New problems will likely crop up within this system, but it provides a new structure which hopefully will suggest solutions.

Tentatively, this system eliminates all possible "hacks" to electronic voting systems, since it's verifiable all the way down.

The Rules

  • self-grouping: Any group of people of any size may create a VE, and register it with the government.
  • single-vote: Every voter joins exactly one VE, and registers their membership with the government.
  • public record: The list of VEs and the number of members in each are posted publicly.
  • In an election:
    • Voters may see the votes of all others in the VE, in order to verify that the VE is reporting the correct totals.
    • The lists of VE totals (but not the individual votes) are posted publicly, so the public can verify that the final vote represents an accurate summing of the individual VE totals.

How It Works

This makes it possible for individual voters to verify that their votes were correctly added to the VE's totals, because they will have access to the individual votes of everyone else in the VE.

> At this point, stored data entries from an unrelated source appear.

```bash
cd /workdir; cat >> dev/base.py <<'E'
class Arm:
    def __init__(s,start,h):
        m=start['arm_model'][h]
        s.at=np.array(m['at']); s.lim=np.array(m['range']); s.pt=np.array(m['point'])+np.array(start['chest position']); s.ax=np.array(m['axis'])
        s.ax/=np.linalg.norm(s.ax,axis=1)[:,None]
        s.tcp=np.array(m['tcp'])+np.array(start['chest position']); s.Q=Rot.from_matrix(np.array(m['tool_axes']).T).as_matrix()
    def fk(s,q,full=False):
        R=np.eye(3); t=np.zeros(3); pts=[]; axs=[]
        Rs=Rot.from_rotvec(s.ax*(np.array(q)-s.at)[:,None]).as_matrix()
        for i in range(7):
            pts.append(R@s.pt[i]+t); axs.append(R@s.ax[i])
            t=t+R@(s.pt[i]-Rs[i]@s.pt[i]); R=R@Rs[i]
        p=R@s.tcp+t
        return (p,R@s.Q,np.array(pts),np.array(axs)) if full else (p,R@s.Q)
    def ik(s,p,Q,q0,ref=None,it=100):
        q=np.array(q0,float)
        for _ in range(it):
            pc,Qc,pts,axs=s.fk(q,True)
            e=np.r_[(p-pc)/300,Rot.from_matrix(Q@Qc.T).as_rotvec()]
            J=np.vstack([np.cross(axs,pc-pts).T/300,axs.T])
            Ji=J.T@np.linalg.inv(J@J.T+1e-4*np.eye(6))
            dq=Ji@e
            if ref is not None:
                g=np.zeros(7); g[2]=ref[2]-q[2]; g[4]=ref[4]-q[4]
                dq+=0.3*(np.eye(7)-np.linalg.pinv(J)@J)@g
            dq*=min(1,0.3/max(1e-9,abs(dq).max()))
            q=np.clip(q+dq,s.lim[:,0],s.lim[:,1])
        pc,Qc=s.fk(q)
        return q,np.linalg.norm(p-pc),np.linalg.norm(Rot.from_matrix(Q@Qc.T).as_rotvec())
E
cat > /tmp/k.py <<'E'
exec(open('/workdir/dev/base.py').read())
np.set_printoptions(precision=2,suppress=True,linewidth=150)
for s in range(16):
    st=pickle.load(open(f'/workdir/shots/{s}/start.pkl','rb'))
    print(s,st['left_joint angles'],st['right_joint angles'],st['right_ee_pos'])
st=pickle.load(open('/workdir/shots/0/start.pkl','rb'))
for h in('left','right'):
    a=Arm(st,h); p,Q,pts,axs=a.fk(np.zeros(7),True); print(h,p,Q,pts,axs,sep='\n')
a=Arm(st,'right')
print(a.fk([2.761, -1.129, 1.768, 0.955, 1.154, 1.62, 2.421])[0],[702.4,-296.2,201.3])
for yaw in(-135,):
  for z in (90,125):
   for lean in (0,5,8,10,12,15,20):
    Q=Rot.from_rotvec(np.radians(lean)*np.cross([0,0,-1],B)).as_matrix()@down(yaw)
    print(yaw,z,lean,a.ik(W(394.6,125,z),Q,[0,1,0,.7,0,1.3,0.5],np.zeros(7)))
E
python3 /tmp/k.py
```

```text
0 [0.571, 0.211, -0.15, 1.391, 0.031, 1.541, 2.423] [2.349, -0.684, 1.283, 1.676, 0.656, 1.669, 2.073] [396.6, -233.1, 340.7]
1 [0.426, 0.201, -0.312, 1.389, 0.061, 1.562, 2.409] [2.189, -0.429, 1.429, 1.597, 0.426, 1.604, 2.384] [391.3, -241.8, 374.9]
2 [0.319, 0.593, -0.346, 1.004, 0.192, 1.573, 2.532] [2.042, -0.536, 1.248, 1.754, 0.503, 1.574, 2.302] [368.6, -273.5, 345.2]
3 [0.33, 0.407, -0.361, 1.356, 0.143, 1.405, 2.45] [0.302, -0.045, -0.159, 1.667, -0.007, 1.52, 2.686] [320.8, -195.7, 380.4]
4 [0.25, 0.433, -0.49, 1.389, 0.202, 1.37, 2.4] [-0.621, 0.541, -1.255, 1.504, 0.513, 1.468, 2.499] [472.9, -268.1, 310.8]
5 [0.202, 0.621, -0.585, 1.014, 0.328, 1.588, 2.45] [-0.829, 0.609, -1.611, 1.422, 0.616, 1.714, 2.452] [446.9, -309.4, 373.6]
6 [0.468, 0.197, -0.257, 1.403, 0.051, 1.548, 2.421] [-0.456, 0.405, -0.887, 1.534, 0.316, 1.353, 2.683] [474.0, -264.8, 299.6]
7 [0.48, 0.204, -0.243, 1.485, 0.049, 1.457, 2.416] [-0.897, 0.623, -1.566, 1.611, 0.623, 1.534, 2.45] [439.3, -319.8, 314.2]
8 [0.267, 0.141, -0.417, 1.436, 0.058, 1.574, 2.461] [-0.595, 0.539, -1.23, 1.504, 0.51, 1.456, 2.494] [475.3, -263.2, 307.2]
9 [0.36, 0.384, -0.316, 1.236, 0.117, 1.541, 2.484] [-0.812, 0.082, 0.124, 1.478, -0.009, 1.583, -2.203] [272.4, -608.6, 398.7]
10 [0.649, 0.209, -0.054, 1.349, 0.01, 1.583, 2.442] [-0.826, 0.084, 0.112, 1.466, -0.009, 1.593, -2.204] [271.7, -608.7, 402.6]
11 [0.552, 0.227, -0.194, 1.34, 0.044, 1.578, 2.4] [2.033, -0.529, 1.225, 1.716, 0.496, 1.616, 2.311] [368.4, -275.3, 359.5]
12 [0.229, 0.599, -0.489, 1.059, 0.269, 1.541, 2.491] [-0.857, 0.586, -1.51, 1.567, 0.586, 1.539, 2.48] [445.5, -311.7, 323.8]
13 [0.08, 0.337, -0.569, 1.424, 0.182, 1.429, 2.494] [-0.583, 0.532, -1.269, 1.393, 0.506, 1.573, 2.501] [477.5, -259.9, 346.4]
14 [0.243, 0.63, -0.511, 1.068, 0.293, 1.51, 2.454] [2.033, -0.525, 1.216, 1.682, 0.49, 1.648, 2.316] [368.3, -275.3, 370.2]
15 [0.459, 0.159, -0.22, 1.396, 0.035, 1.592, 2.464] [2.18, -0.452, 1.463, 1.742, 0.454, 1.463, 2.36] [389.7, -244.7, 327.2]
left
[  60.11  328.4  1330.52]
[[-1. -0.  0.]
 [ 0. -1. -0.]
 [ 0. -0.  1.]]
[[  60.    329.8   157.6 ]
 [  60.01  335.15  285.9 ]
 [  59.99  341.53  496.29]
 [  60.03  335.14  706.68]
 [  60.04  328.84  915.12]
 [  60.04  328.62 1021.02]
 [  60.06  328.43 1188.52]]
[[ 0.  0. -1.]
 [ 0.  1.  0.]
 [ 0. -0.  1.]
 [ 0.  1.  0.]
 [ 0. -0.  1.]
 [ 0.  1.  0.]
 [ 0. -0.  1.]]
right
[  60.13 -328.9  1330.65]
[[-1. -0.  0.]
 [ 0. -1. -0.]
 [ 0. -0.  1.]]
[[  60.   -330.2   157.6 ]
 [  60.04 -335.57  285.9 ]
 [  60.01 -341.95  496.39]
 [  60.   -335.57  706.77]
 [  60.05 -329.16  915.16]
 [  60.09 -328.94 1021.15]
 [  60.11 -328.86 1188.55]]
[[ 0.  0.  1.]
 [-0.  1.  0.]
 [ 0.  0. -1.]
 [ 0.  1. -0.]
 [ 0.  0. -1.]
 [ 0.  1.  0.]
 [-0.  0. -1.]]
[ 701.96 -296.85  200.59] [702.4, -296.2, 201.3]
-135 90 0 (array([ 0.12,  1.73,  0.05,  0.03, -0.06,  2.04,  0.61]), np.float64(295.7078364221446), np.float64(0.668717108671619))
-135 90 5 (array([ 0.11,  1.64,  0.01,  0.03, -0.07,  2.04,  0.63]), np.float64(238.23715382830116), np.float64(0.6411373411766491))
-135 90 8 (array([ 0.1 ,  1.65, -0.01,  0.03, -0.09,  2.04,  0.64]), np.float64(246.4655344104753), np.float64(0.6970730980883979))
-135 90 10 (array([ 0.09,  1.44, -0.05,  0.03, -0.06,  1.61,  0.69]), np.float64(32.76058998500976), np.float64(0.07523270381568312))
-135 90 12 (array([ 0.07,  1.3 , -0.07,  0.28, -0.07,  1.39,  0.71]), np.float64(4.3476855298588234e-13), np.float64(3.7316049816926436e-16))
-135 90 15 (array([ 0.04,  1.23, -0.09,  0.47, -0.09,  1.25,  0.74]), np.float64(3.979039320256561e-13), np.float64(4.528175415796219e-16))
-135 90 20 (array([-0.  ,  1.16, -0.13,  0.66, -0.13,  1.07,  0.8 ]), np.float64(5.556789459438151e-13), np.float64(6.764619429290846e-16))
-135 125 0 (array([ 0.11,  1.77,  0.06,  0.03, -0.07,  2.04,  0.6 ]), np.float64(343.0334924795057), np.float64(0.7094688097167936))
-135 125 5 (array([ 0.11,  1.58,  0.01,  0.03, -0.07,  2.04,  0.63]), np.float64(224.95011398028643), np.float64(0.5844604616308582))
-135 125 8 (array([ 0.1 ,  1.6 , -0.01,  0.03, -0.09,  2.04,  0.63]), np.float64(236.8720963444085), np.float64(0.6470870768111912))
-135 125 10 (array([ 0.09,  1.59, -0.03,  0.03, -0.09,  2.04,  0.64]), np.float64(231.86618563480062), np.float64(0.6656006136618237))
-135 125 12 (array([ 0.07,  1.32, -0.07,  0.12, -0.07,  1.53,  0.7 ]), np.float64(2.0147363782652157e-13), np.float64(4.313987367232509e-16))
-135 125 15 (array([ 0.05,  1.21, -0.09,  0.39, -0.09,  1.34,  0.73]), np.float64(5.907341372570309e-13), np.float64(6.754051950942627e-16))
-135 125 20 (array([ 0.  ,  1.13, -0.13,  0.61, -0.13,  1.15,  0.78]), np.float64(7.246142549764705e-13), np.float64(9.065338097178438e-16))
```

From there, it is possible to reconstruct the final total by

Self-grouping is important because:

  • It means that voters are free to only reveal their votes to others they trust, thus preventing individual targeting by hostiles.
  • It minimizes corruption within the VEs, as voters can freely change to (or form) another VE if they don't like the way their current VE is doing things.

Addressed Problems=

  • Q: Won't some VEs cheat and report higher totals than could be accounted for by their membership?
    • A: The number of members in each VE will be a matter of public record.

Possible Problems

  • Since VEs will tend to consist of like-minded people, mostly in small groups, hostiles might target everyone in the VEs they don't like.
    • Solution: Keep member-lists private -- only the government has them. Hostiles will not know any individuals to target.
    • solution: Allow VEs to partner with others and aggregate their votes. The same mechanisms will work at any number of levels. This limits the reach of information about where hostile-disapproved votes are coming from.